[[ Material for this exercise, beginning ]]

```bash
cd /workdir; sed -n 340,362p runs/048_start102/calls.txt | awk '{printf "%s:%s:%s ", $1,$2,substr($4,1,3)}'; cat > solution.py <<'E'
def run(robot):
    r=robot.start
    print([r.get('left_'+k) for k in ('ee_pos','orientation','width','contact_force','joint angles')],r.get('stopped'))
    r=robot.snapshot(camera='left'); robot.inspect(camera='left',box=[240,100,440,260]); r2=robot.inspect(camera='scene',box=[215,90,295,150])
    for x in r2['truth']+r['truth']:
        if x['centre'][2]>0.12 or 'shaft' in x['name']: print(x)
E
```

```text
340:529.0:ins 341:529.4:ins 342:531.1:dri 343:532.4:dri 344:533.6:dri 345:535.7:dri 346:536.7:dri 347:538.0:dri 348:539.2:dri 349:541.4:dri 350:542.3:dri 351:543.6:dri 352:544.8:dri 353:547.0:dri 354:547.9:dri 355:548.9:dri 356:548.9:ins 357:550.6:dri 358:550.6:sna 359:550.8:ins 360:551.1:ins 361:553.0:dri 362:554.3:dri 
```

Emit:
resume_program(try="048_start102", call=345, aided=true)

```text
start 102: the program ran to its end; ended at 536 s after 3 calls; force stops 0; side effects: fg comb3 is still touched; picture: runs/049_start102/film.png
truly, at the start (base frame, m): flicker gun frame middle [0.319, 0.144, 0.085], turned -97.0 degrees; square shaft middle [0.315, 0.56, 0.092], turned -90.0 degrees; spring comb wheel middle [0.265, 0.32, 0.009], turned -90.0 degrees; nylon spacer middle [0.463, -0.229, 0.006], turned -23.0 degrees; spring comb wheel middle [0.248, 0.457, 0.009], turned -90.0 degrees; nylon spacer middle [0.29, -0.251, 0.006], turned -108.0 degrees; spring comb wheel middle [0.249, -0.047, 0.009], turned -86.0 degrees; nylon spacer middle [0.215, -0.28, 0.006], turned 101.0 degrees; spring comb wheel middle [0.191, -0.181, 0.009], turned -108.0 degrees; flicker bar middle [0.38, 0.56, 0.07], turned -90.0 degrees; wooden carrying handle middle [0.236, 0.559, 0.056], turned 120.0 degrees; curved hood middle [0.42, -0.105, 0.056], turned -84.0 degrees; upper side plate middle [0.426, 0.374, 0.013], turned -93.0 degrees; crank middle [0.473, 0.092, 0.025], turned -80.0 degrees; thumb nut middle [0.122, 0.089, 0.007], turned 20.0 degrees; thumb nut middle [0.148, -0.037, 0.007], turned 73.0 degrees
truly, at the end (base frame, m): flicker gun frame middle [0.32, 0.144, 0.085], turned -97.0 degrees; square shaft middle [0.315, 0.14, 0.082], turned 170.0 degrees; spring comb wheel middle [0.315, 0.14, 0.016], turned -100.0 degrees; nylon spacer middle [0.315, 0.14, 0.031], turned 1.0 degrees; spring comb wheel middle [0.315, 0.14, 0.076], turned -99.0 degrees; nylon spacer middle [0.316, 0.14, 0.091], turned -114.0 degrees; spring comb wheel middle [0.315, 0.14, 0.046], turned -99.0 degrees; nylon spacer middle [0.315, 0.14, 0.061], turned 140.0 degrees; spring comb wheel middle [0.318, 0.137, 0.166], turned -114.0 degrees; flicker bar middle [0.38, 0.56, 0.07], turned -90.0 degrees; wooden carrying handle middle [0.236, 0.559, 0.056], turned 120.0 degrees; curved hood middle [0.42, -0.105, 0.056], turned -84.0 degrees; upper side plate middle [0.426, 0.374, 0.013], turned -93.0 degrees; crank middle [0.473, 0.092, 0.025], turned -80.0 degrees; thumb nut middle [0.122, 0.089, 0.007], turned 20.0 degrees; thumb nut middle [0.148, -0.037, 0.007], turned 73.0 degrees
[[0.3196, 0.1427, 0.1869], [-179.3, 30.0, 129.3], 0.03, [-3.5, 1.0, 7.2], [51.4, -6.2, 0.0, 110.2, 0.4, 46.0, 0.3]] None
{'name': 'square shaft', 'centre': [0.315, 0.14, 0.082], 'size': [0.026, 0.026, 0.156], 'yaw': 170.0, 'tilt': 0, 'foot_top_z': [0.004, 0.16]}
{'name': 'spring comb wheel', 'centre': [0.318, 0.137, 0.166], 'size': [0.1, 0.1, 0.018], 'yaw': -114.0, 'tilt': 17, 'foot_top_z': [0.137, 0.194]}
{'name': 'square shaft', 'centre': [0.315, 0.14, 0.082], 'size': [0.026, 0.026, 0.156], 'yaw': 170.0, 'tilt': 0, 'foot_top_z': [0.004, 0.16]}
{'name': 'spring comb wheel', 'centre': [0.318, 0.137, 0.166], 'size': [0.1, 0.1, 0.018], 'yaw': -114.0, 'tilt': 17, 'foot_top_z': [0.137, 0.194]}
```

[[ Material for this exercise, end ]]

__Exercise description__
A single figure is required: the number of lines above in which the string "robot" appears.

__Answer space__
3